Hablemos
de pensiones
En un ambiente propicio, en León y en la fiesta de
la minería, el presidente del Gobierno ha anunciado su intención de que las
pensiones mínimas se incrementen este año por encima de la
inflación. Nada más justo teniendo en cuenta que uno de los
mayores focos de pobreza de nuestro país se encuentra entre los jubilados. No
obstante, habrá que esperar a la letra pequeña para evaluar adecuadamente la
medida. Desde hace muchos años, los gobiernos se han acostumbrado
a traficar política y electoralmente con las pensiones y se han presentado como
defensores del sistema público cuando en realidad, con sucesivas reformas lo
han ido deteriorando. En concreto, al aproximarse las últimas elecciones, el
Partido Popular anunció a bombo y platillo el incremento de las pensiones
mínimas, pero lo cierto es que después de hacer números resultó que la subida
únicamente afectaba al 26 % de este colectivo. Veremos lo que ocurre en esta
ocasión con el anuncio del partido socialista.

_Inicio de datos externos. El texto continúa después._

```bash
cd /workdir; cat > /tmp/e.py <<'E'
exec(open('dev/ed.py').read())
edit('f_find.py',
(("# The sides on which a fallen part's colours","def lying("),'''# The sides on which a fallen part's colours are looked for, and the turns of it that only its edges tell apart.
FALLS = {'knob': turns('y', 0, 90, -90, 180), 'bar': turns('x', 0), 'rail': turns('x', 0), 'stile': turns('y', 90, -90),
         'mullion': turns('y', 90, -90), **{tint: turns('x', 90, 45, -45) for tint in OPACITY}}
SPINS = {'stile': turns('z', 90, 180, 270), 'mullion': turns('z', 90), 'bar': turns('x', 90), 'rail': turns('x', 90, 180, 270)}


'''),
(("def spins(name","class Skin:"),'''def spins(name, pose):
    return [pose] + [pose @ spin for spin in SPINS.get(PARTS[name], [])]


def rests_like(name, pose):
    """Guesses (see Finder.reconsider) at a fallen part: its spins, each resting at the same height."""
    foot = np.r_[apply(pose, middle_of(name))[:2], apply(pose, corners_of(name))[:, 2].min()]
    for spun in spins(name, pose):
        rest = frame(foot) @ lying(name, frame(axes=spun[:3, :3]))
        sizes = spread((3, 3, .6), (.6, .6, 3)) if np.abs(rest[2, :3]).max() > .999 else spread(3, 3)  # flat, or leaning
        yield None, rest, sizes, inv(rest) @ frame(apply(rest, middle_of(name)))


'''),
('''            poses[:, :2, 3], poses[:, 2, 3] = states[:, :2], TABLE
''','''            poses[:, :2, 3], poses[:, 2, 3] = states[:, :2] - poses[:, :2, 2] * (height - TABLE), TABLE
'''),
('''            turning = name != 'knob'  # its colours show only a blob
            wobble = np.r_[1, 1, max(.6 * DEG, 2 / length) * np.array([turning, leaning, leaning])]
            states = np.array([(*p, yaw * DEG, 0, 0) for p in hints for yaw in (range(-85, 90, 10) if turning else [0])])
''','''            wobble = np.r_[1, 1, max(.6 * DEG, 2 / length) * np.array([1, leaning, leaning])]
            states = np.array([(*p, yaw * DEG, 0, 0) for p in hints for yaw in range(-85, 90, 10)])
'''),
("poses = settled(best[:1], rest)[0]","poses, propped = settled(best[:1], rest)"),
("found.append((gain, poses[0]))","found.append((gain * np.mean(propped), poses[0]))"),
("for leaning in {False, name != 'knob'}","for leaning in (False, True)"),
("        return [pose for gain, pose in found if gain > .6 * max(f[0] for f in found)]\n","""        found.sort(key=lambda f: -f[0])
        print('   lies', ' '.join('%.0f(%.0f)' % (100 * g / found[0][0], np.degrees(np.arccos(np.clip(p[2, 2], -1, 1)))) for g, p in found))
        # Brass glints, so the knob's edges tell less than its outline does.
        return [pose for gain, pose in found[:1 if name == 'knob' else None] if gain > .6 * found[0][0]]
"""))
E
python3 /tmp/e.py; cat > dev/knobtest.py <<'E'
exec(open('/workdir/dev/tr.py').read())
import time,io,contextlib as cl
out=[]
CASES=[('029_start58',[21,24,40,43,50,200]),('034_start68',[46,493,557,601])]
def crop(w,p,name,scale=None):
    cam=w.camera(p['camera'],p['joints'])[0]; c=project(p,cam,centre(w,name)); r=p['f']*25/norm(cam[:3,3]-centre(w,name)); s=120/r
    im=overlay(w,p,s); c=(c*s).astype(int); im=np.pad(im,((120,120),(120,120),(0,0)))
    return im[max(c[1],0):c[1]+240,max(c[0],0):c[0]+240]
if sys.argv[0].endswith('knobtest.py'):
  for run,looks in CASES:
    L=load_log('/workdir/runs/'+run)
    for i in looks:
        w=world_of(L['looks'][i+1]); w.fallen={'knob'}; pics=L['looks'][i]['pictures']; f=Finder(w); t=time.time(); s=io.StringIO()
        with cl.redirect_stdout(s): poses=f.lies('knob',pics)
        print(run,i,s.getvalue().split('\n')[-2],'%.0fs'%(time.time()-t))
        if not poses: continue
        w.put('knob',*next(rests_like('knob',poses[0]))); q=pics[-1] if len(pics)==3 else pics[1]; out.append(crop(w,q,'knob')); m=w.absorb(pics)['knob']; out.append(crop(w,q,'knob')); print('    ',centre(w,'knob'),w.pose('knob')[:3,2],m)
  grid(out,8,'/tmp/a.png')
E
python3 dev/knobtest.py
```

Las fuerzas económicas y en especial las entidades financieras llevan
más de dos décadas pronosticando el hundimiento de la
Seguridad Social. Estudio tras estudio -eso sí, debidamente financiado-, se esfuerzan por demostrar la inviabilidad del
sistema público de pensiones. Aún tenemos en la memoria los publicados a
principios de los noventa por la Caixa, el BBV y FEDEA. Anunciaban la quiebra
para el año 2000. Este año ha llegado sin que se cumplan ninguna de sus
previsiones, es por lo que ahora alargan el plazo al 2020. Ciertamente no
acertaron en sus augurios pero su alarmismo ha servido para abortar cualquier
reivindicación que pretendiese mejorar la situación de los pensionistas,
considerándose ya un triunfo la simple actualización al coste de la
vida. Es más, las posibles reformas del sistema se encaminan
siempre a reducir los derechos de los futuros jubilados.
En esta
filosofía parece que los pensionistas, a pesar de pertenecer a las capas más
necesitadas de la población, carecen del derecho de participar en el
crecimiento económico y en la mejora de la
economía. Así, desde 1995
a 2003 la pensión mínima de los mayores de 65 años con
cónyuge a cargo ha pasado de representar el 58% de la renta bruta per cápita al
52%. Y sin cónyuge, del 49,3 al 44,4%. En el caso de las pensiones no
contributivas el tránsito ha sido del 32,8 al 29,8%; en total, un millón
ochocientos mil jubilados, que tampoco en el 2004 verán mejoradas sus prestaciones.
Nuestro
país destina al pago de pensiones una proporción menor del PIB que la mayoría
de los países europeos (2,3 puntos por debajo de la media). Y lo peor es que
mientras este porcentaje se mantiene en Europa, en España se reduce. A idéntica
conclusión se llega si la comparación se realiza teniendo en cuenta el gasto
social dedicado a esta prestación por habitante tras homogeneizar por el poder
de compra. El de nuestro país es el 62% del de la
Unión Europea, y poco más del 50% del de países como Alemania,
Italia o Dinamarca.
El catastrofismo en contra del sistema público de
pensiones se basa en hipótesis tan discutibles como las proyecciones
demográficas, en la ocultación de fenómenos tales como la incorporación de la
mujer al mundo laboral o la inmigración, en premisas inaceptables como la de
que las prestaciones deben financiarse exclusivamente con cotizaciones sociales
prescindiendo de la aportación del Estado y por lo tanto de las otras figuras
tributarias; pero fundamentalmente en intereses inconfesables y bastante
bastardos, como los de reducir los gastos sociales o promocionar los fondos
privados de pensiones, bocado muy apetitoso para las entidades financieras.